Category 10 rendering Category 10 rendering Photo by: Courtesy

Speaking of clubs going country: Just across from Drai’s on Flamingo Road, Caesars partnered with Opry Entertainment Group and Blake Shelton to open Ole Red in front of Horseshoe Las Vegas last year. Last week, that same partnership—with a different country music star, Luke Combs—announced Category 10, another venue offering food, drinks, music, dancing and more, will open next year, on the other side of the Cromwell at the Flamingo. Jason Aldean’s Kitchen & Bar offers similar programming just outside the Shops at Crystals on the west side of the Strip.

We might be at an interesting transitional point in the ongoing evolution of Vegas nightlife, but that doesn’t mean the megaclubs are going anywhere. Observers looking for bright spots from a slow summer and the current tourism dip may have missed this sector of Vegas entertainment.

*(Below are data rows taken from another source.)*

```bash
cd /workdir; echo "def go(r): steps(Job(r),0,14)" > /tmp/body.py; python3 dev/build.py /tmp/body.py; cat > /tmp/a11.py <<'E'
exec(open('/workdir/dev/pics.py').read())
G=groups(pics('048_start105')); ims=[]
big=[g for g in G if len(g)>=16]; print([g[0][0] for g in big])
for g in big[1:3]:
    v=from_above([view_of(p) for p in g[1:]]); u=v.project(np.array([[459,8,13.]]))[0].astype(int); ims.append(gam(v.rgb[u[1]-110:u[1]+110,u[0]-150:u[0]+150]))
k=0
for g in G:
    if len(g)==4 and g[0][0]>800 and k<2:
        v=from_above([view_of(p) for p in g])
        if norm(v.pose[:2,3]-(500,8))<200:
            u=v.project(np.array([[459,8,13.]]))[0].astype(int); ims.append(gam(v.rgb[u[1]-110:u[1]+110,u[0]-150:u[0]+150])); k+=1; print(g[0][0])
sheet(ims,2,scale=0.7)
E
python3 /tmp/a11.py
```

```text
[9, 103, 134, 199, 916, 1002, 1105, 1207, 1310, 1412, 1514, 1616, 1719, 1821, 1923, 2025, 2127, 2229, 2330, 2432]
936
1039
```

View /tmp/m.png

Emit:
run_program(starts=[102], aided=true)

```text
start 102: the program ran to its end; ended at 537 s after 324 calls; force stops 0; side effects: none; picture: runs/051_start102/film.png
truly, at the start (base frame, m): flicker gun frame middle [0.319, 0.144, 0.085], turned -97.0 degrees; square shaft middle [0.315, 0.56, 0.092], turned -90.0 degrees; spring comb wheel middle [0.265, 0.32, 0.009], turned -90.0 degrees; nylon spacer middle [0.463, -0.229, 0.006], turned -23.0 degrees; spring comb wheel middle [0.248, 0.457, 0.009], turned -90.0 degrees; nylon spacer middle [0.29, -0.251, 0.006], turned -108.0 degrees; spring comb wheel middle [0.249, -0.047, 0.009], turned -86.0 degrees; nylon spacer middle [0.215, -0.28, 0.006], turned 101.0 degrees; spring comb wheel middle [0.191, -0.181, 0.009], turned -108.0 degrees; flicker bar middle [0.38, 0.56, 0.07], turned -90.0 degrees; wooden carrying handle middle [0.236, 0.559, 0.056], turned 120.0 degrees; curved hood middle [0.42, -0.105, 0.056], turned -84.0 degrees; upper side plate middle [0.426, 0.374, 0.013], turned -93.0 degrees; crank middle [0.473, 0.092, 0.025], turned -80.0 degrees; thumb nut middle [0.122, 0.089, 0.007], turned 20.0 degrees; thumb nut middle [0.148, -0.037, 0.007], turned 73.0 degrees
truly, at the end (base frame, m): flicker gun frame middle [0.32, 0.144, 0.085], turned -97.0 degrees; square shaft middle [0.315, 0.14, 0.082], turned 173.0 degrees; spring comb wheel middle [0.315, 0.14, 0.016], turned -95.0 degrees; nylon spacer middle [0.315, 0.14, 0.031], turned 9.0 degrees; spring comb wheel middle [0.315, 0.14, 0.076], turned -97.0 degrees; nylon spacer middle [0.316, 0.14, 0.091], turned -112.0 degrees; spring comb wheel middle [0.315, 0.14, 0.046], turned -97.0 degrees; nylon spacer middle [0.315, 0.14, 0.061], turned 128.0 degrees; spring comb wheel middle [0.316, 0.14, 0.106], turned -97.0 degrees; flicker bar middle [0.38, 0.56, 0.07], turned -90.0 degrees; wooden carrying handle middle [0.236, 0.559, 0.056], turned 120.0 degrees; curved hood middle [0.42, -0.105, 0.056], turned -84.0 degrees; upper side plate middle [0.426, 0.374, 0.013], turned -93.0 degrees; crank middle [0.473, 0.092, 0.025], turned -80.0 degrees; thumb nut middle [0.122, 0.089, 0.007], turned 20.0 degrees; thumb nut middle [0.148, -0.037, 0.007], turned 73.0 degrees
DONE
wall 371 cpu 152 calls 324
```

“The venues that are keeping up with trends and spending time and energy to deliver the experience, we had amazing summers at our pools and nightclubs,” says Strauss. “I know Wynn [Nightlife] did, and it makes you think, why aren’t more people talking about it? Every weekend, all summer, dayclubs full of three or four thousand people having a great time.

“We’re still the nightclub capital of the world. … Whatever is happening here, the rest of the country takes their cues. There’s nowhere else that has the budgets to build out these types of venues, to be part of a monolithic casino and bring value to the entire property, to continue to evolve and be the best.”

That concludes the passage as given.